The thing about puke that's helpful to remember when it comes to the manipulation is that PUKE IS NOT PERSONAL.

Someone with the stomach flu is not intentionally puking to **** us off.

They just can't help it.

The manipulation that pours out of an addict can feel very personal, but it's within our control not to take it like that.

We don't take the puke personally...and we don't have to take the manipulation personally.

People with stomach flus puke. People with addictions manipulate.

It is not personal to us.

It's just what they do.

They can't help it.

For me, seeing this and not taking things personally and being able to separate the disease from the person has made it easier for me to have my husband out of the house right now.

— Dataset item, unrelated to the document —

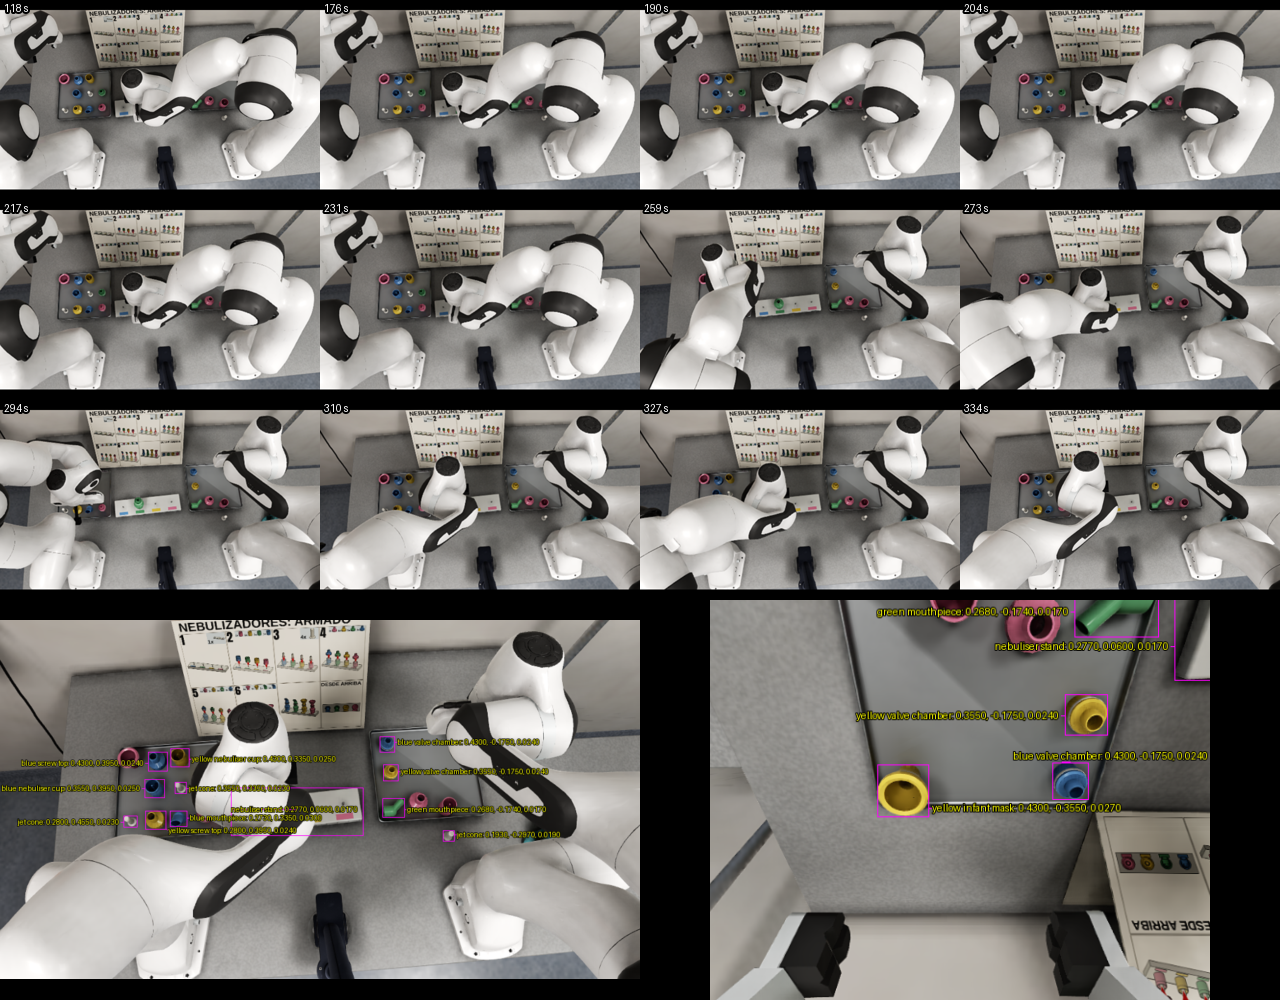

I even have a security stick against the doorknob of my front door so that "the beast" in my husband can't open the door if "IT" decides to try to break in here again with a lock smith or an extra key.

I am keeping the beast out -- not my husband, ya know?

Until I got this (just recently!) I was feeling crazy with all the manipulation and stuff too.

But now that I get it, I am not surprised when the manipulation comes toward me from the beast which is alive in my husband...just as I am not surprised when someone with the stomach flu pukes. It just goes along with the territory.

If I don't take it personally, then I can just sanely deal with things and take care of myself (and others) better.
Wish I'd heard this anytime in the last three years. You're very right. Thanks for the insight.